No word yet on whether Sandlin plans to appeal.
MAY 17 Here's a column from James Gill, this time in the Advocate. Gill, who has jumped ship from the Picayune, writes about the absurdity of dueling polls in this post. The numbers are so wildly different, it is obvious that both sides are "cooking the books," he writes. In particular, he looks at Sen. Mary Landrieu, and how her recent actions in DC have been received by those polled. Gill's acerbic, amusing prose is a welcome addition to a paper so conservative as to be occasionally lacking in personality.
MAY 17 Blogger Tom Aswell continues delivering bombshells about the state education department and Gov. Jindal's education "reform" efforts. In this post, he reports that students in the Shreveport area have been signed up for a charter school without their knowledge or consent. Most interesting to Aswell is how this Texas-based charter (with ties to GOP types) got the personal student information it has, if the students didn't give it.
MAY 17 This post by JR Ball in the Baton Rouge Business Report is an interesting tongue-in-cheek look at recent Baton Rouge economic development efforts. Among the items he examines is the idea that gaining a Costco makes BR a "world-class city." (Really? All you need is a different brand of Sam's? MK!) This effort, and other recent ones, are all built on the taxpayer's back, with tax zones, tax incentives and tax rebates, Ball writes.

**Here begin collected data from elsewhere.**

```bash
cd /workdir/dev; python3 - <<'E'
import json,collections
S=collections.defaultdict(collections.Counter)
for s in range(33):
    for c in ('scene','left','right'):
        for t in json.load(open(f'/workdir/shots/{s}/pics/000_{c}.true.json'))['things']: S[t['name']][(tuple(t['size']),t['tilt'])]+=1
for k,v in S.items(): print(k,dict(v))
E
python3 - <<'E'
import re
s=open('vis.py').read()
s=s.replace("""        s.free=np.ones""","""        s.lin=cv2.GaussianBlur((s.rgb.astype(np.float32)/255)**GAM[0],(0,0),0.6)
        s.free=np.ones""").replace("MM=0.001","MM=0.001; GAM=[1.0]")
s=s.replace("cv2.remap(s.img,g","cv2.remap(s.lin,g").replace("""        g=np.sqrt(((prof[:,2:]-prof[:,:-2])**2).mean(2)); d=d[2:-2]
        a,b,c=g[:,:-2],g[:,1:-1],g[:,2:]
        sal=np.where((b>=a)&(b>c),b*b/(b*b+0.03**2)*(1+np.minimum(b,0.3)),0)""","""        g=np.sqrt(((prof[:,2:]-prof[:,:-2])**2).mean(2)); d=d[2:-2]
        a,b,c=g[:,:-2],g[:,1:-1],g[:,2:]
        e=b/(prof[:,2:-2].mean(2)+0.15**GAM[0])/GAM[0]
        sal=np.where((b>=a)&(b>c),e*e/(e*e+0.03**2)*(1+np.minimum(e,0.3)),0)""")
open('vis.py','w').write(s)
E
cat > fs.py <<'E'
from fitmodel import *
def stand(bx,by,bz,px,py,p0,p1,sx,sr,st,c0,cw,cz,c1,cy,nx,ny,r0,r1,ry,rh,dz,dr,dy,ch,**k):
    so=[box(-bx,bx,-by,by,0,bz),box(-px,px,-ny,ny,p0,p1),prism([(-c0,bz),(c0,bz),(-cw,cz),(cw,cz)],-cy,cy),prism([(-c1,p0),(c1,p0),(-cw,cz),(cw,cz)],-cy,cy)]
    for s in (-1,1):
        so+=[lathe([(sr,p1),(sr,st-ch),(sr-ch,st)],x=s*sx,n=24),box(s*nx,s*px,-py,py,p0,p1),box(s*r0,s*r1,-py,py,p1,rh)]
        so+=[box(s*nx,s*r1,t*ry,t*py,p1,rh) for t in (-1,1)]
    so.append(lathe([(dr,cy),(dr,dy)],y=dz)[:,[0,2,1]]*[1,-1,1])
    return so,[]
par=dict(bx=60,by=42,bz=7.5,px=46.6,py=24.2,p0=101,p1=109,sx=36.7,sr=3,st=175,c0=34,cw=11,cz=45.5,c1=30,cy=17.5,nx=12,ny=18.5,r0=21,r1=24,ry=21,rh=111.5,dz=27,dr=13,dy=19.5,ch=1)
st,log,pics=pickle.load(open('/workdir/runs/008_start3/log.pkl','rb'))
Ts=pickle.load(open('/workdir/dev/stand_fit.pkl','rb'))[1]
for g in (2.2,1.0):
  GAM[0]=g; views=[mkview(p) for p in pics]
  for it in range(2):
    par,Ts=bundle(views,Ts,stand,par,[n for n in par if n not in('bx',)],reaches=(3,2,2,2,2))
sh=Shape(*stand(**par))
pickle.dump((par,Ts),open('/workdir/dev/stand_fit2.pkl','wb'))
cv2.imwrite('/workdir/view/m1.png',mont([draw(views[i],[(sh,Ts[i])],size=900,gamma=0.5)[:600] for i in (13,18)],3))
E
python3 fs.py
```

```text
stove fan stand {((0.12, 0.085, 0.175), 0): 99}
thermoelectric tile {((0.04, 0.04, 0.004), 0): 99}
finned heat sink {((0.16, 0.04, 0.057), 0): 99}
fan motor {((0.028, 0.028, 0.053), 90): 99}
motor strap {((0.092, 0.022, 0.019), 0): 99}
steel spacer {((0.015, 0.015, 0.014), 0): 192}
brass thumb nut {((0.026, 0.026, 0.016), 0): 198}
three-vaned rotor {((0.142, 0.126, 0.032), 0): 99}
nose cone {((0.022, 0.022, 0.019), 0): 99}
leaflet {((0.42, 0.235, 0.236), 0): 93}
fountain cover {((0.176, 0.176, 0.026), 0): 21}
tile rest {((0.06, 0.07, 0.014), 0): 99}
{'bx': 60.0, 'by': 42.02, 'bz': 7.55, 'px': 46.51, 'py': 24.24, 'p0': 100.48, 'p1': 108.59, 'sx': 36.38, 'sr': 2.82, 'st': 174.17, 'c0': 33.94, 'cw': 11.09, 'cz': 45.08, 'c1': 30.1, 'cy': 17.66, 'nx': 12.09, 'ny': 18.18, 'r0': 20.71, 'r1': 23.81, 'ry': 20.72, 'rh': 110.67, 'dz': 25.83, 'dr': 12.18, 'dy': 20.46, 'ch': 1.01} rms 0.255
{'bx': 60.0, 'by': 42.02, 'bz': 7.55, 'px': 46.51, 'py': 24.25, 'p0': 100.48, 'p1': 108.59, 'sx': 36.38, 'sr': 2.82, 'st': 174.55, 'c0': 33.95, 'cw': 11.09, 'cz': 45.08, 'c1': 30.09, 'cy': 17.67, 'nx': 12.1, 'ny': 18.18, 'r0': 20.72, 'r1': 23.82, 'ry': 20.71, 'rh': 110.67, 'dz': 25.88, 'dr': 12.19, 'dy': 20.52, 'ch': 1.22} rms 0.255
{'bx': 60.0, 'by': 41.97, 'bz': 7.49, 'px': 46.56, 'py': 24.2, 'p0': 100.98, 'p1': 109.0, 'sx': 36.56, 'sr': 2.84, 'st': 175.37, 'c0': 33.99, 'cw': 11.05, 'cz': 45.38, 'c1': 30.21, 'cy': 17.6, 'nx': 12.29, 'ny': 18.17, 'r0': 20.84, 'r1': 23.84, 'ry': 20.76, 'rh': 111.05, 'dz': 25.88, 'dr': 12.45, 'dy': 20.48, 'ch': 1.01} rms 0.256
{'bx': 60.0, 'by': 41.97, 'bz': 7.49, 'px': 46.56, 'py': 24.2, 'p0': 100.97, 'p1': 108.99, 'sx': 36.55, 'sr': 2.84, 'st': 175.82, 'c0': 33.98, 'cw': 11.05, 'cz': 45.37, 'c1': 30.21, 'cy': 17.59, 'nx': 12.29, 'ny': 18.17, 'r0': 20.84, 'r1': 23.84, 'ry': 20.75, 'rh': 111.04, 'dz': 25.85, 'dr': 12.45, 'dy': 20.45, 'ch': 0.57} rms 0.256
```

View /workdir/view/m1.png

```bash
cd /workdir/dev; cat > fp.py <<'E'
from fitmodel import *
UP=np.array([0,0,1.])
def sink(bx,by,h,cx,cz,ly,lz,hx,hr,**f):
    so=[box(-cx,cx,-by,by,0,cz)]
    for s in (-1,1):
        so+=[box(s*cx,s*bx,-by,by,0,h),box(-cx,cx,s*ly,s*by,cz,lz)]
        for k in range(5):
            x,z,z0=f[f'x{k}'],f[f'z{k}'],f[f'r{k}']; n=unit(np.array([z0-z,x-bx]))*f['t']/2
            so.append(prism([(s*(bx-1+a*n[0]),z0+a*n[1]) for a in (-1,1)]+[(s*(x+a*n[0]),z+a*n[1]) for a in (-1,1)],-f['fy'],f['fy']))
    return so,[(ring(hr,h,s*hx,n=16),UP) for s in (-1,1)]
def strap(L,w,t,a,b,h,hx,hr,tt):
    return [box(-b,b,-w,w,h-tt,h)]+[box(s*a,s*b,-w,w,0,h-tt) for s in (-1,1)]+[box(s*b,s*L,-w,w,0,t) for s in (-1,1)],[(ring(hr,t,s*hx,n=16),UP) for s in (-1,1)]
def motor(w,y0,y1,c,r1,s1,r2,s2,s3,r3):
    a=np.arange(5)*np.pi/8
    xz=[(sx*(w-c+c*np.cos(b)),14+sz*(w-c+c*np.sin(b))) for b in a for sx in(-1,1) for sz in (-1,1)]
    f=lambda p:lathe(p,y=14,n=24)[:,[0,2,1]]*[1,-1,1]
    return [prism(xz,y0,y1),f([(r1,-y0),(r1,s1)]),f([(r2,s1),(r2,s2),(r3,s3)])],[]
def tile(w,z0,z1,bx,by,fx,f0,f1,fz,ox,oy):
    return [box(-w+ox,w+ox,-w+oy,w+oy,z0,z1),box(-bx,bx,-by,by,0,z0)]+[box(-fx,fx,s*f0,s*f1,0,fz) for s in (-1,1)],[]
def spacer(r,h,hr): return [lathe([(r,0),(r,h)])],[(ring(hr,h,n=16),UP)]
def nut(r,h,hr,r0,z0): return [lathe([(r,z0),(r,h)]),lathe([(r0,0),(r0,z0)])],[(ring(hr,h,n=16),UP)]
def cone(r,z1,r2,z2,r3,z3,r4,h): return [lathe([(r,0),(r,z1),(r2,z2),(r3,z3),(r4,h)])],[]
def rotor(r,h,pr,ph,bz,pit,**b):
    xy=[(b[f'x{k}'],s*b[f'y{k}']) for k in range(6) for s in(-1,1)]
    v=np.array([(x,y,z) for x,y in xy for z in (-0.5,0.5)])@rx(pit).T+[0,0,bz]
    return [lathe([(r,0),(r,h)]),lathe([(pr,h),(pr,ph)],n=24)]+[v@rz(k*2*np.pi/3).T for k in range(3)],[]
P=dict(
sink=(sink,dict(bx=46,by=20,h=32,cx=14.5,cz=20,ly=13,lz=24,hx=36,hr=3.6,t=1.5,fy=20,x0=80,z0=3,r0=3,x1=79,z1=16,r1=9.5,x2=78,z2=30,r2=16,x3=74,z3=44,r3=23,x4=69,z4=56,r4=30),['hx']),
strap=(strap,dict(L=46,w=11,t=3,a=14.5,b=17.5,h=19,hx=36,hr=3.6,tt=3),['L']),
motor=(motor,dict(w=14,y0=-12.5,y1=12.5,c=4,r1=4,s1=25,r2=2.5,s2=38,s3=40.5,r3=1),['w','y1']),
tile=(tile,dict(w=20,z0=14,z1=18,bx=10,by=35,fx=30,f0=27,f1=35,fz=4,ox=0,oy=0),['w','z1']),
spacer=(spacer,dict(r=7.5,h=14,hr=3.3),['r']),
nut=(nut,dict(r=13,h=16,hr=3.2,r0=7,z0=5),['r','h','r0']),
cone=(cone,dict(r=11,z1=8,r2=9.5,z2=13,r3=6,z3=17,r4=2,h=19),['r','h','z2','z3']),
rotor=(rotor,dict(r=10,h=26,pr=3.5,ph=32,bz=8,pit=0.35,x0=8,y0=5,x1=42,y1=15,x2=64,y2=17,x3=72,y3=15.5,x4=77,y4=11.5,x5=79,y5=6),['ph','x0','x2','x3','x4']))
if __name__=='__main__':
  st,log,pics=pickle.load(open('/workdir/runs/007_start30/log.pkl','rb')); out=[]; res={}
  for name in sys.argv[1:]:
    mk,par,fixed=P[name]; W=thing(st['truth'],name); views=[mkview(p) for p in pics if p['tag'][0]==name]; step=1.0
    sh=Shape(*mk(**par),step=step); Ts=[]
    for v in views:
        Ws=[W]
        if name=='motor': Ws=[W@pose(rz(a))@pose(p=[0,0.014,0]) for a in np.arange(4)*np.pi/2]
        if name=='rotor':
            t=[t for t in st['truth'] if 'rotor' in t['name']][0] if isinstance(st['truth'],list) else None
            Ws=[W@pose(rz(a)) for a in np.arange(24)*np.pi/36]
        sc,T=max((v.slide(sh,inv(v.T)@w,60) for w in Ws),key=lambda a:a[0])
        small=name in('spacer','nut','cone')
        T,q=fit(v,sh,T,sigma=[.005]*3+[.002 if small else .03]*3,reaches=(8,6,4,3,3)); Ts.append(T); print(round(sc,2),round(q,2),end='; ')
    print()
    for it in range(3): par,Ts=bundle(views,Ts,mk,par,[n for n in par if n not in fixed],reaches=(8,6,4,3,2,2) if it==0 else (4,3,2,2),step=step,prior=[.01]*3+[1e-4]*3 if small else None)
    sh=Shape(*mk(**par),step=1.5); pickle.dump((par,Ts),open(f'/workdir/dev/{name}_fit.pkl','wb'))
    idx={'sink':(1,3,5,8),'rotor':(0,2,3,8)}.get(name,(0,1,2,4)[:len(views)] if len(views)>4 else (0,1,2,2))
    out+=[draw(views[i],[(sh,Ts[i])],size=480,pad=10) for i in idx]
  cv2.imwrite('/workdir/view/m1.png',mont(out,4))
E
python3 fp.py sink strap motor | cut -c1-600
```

MAY 17 Blogger CB Forgotston is critical of the legislature's reliance on a revenue-estimating committee's decision to include projected tax amnesty income in this year's forecast. That's a problem, CB posts, because the deadline for these people to pay their taxes is June 30, 2014. So when do you think these people who haven't paid taxes in years are going to pay their taxes? Surely not before June 30, and that means the money won't be there for this year's budget, he argues.
MAY 17 Here's an interesting blog out of California by a Hollywood writer, attorney and academic named Brian Alan Lane. He blogs about higher ed, and was a whistle-blower in a scandal over false credentials. In this post, he takes aim at LSU's new top dog, King Alexander. It's convoluted and a little confusing, but it sure makes Alexander a lot more interesting than he was yesterday.
MAY 17 Blogger Robert Mann writes about the LSU Board's refusal to allow Dr. Fred Cerise to testify before the legislature about Gov. Jindal's plan to close down all the state's charity hospitals and dump the poor on the private system. It's hard to imagine anyone more qualified than Cerise to testify about that, so why would anyone try to prevent him doing so? Mann thinks it is because the powers that be aren't interested in hearing any truth about the plan.
MAY 17 This post on the Louisiana Sinkhole Bugle, a blog that notes developments in the Bayou Corne and Jefferson Island salt domes, talks about a proposed expansion of the salt dome storage under Lake Peigneur in Iberia Parish. Residents are working against it for several reasons, including two biggies: the sinkhole disaster in Bayou Corne and the continuing, unexplained bubbling on the surface of the Lake.
MAY 17 NOLA police arrested more people Thursday accused of either being involved in the Mother's Day shooting or hiding the suspect afterward, this Gambit story reports. The NOLA police chief said he suspects the whole thing was gang-related and throws out a challenge to the gangs: he's got informants now, he says, and he knows a lot more than the gangs want him to know. The people who live in the neighborhoods terrorized by gangs are ready to talk, he says.